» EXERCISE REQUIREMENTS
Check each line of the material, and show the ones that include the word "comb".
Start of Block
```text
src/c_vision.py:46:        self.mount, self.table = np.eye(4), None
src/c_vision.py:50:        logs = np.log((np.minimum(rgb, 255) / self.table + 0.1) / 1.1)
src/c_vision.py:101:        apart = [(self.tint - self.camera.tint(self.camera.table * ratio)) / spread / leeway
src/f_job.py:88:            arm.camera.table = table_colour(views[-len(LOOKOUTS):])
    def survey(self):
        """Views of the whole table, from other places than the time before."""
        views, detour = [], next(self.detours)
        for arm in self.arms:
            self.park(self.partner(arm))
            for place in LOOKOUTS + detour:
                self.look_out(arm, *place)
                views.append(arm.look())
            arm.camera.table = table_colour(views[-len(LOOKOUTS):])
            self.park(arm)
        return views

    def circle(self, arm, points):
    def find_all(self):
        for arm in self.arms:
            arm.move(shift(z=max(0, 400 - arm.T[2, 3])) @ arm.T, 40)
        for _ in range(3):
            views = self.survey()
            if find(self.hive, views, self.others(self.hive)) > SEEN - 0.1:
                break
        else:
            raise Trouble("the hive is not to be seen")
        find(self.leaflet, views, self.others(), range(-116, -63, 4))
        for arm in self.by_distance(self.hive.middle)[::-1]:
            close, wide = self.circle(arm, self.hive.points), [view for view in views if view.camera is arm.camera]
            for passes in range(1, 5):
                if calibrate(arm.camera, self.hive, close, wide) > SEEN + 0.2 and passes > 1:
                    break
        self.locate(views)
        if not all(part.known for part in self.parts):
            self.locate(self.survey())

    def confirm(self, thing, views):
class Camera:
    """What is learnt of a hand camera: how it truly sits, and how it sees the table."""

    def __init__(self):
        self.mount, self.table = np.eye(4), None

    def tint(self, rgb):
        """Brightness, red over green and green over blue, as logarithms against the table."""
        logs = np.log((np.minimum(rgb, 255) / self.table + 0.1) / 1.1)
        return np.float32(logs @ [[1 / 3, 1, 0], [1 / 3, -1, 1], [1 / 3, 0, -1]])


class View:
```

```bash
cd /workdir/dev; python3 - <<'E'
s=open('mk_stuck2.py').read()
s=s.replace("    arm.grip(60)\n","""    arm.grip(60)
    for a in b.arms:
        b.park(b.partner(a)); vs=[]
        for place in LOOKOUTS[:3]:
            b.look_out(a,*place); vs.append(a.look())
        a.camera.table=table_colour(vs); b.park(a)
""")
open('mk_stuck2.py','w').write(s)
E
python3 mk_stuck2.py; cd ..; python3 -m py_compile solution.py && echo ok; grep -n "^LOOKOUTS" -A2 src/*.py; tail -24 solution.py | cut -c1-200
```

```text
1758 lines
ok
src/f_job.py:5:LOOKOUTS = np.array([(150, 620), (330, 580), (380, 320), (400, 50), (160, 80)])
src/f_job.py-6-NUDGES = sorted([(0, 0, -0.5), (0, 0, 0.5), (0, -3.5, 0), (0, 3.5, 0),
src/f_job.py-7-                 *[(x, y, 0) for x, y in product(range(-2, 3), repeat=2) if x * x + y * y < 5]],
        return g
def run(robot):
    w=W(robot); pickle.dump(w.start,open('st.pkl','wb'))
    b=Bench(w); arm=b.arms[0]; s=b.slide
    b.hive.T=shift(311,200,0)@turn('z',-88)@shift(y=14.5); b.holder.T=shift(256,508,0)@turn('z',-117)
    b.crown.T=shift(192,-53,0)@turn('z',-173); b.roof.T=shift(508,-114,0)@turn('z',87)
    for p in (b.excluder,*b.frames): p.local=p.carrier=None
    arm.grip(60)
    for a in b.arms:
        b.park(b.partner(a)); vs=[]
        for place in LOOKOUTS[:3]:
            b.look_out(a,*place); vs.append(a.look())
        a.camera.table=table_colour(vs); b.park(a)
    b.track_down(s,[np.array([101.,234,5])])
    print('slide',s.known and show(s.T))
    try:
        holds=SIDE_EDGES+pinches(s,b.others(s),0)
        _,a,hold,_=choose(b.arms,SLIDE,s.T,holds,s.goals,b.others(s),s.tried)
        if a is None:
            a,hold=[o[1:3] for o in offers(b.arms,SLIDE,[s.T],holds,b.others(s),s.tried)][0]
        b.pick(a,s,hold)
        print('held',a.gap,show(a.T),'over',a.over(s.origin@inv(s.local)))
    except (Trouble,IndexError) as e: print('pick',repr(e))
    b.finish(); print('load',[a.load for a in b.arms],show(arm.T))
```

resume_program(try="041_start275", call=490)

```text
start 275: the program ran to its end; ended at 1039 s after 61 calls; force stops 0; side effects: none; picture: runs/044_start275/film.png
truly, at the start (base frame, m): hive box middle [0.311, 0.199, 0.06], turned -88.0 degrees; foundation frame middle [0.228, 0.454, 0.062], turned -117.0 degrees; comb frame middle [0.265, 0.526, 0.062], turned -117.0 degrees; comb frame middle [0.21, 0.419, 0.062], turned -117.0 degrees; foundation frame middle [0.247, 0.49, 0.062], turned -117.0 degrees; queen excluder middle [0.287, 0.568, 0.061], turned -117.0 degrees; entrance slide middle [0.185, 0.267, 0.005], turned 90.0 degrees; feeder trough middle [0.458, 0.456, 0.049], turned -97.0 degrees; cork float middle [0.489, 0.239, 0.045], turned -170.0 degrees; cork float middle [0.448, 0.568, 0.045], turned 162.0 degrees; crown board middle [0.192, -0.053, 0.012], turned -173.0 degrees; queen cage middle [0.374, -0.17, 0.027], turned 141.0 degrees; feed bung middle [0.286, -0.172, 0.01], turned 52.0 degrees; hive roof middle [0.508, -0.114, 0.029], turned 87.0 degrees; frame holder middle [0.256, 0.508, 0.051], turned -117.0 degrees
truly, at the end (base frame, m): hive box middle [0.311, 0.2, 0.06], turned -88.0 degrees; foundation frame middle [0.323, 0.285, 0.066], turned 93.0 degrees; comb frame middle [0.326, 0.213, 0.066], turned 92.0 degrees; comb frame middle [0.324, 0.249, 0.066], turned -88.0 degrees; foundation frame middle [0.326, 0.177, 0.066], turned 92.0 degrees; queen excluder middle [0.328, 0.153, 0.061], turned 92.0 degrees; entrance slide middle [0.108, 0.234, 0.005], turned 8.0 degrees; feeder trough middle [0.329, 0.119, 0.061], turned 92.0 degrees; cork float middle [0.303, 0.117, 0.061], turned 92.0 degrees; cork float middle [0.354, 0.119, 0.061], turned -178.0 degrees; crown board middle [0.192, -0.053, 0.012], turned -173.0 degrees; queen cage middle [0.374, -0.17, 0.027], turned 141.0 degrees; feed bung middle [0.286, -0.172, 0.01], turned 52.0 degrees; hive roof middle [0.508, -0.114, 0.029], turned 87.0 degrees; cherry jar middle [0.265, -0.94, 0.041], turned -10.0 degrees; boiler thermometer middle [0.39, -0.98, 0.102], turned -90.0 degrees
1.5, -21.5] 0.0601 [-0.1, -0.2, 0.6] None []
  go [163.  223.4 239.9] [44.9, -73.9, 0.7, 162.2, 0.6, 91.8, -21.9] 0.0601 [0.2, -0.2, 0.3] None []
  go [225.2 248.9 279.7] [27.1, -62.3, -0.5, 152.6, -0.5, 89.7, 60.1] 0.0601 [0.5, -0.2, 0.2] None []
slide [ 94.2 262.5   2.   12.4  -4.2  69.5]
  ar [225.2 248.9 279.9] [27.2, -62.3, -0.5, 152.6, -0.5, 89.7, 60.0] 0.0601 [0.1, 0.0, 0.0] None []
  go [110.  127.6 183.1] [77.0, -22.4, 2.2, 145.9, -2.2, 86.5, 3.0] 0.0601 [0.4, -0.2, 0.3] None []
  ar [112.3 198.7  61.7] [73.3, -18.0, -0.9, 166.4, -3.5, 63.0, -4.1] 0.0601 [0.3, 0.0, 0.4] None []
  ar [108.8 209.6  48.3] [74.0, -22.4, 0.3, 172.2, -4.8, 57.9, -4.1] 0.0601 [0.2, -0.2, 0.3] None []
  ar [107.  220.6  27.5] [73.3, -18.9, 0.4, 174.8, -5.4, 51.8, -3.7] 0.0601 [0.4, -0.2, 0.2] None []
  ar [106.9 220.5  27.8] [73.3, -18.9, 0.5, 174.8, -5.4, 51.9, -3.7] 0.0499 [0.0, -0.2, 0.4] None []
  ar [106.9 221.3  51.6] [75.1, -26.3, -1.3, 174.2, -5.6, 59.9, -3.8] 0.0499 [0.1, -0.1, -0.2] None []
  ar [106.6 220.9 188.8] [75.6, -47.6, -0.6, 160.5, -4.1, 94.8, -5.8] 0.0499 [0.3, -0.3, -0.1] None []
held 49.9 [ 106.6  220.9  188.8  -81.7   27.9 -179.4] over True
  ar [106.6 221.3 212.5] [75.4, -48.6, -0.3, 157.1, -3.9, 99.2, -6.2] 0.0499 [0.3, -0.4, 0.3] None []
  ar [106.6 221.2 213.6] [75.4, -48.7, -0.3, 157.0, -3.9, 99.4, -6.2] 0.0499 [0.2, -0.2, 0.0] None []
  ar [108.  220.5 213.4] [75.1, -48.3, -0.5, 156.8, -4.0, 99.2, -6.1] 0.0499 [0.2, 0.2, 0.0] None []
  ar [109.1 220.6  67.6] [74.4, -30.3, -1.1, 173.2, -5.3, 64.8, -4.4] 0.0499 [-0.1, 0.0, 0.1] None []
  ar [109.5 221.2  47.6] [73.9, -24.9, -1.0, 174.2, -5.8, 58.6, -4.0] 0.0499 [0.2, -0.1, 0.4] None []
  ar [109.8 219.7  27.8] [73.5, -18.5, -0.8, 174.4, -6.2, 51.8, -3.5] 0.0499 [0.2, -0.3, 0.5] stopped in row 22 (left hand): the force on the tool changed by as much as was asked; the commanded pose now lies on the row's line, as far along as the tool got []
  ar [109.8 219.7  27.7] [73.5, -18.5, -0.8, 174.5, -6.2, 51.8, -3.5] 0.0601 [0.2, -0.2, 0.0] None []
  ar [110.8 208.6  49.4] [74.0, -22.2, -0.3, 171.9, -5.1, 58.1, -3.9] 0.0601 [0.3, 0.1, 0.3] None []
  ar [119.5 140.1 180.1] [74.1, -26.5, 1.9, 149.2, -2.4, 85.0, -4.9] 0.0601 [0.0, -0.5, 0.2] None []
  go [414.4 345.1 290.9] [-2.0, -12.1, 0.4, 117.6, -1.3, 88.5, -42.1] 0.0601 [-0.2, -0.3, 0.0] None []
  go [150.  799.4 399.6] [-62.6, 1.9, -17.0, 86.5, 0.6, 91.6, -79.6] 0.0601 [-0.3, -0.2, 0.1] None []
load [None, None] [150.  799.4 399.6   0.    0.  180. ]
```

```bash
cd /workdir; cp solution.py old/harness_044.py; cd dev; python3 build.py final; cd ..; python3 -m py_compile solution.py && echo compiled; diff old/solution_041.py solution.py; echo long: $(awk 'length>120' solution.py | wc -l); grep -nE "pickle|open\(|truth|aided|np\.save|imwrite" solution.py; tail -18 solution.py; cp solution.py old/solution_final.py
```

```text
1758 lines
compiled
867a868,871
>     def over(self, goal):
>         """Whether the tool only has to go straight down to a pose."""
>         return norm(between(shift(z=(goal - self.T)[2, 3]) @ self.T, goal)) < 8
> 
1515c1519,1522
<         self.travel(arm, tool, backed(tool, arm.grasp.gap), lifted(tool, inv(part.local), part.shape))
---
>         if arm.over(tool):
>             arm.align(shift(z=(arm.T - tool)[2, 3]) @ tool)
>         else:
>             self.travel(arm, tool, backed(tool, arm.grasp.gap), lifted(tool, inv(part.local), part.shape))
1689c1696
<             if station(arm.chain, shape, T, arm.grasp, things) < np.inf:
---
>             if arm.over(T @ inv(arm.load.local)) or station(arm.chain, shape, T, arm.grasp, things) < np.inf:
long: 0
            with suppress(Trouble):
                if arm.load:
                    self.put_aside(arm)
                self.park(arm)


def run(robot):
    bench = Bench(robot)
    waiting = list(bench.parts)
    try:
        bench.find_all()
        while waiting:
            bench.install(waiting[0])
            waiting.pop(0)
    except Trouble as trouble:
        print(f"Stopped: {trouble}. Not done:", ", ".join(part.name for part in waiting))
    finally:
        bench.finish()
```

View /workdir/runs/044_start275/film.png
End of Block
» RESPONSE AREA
truly, at the start (base frame, m): hive box middle [0.311, 0.199, 0.06], turned -88.0 degrees; foundation frame middle [0.228, 0.454, 0.062], turned -117.0 degrees; comb frame middle [0.265, 0.526, 0.062], turned -117.0 degrees; comb frame middle [0.21, 0.419, 0.062], turned -117.0 degrees; foundation frame middle [0.247, 0.49, 0.062], turned -117.0 degrees; queen excluder middle [0.287, 0.568, 0.061], turned -117.0 degrees; entrance slide middle [0.185, 0.267, 0.005], turned 90.0 degrees; feeder trough middle [0.458, 0.456, 0.049], turned -97.0 degrees; cork float middle [0.489, 0.239, 0.045], turned -170.0 degrees; cork float middle [0.448, 0.568, 0.045], turned 162.0 degrees; crown board middle [0.192, -0.053, 0.012], turned -173.0 degrees; queen cage middle [0.374, -0.17, 0.027], turned 141.0 degrees; feed bung middle [0.286, -0.172, 0.01], turned 52.0 degrees; hive roof middle [0.508, -0.114, 0.029], turned 87.0 degrees; frame holder middle [0.256, 0.508, 0.051], turned -117.0 degrees
truly, at the end (base frame, m): hive box middle [0.311, 0.2, 0.06], turned -88.0 degrees; foundation frame middle [0.323, 0.285, 0.066], turned 93.0 degrees; comb frame middle [0.326, 0.213, 0.066], turned 92.0 degrees; comb frame middle [0.324, 0.249, 0.066], turned -88.0 degrees; foundation frame middle [0.326, 0.177, 0.066], turned 92.0 degrees; queen excluder middle [0.328, 0.153, 0.061], turned 92.0 degrees; entrance slide middle [0.108, 0.234, 0.005], turned 8.0 degrees; feeder trough middle [0.329, 0.119, 0.061], turned 92.0 degrees; cork float middle [0.303, 0.117, 0.061], turned 92.0 degrees; cork float middle [0.354, 0.119, 0.061], turned -178.0 degrees; crown board middle [0.192, -0.053, 0.012], turned -173.0 degrees; queen cage middle [0.374, -0.17, 0.027], turned 141.0 degrees; feed bung middle [0.286, -0.172, 0.01], turned 52.0 degrees; hive roof middle [0.508, -0.114, 0.029], turned 87.0 degrees; cherry jar middle [0.265, -0.94, 0.041], turned -10.0 degrees; boiler thermometer middle [0.39, -0.98, 0.102], turned -90.0 degrees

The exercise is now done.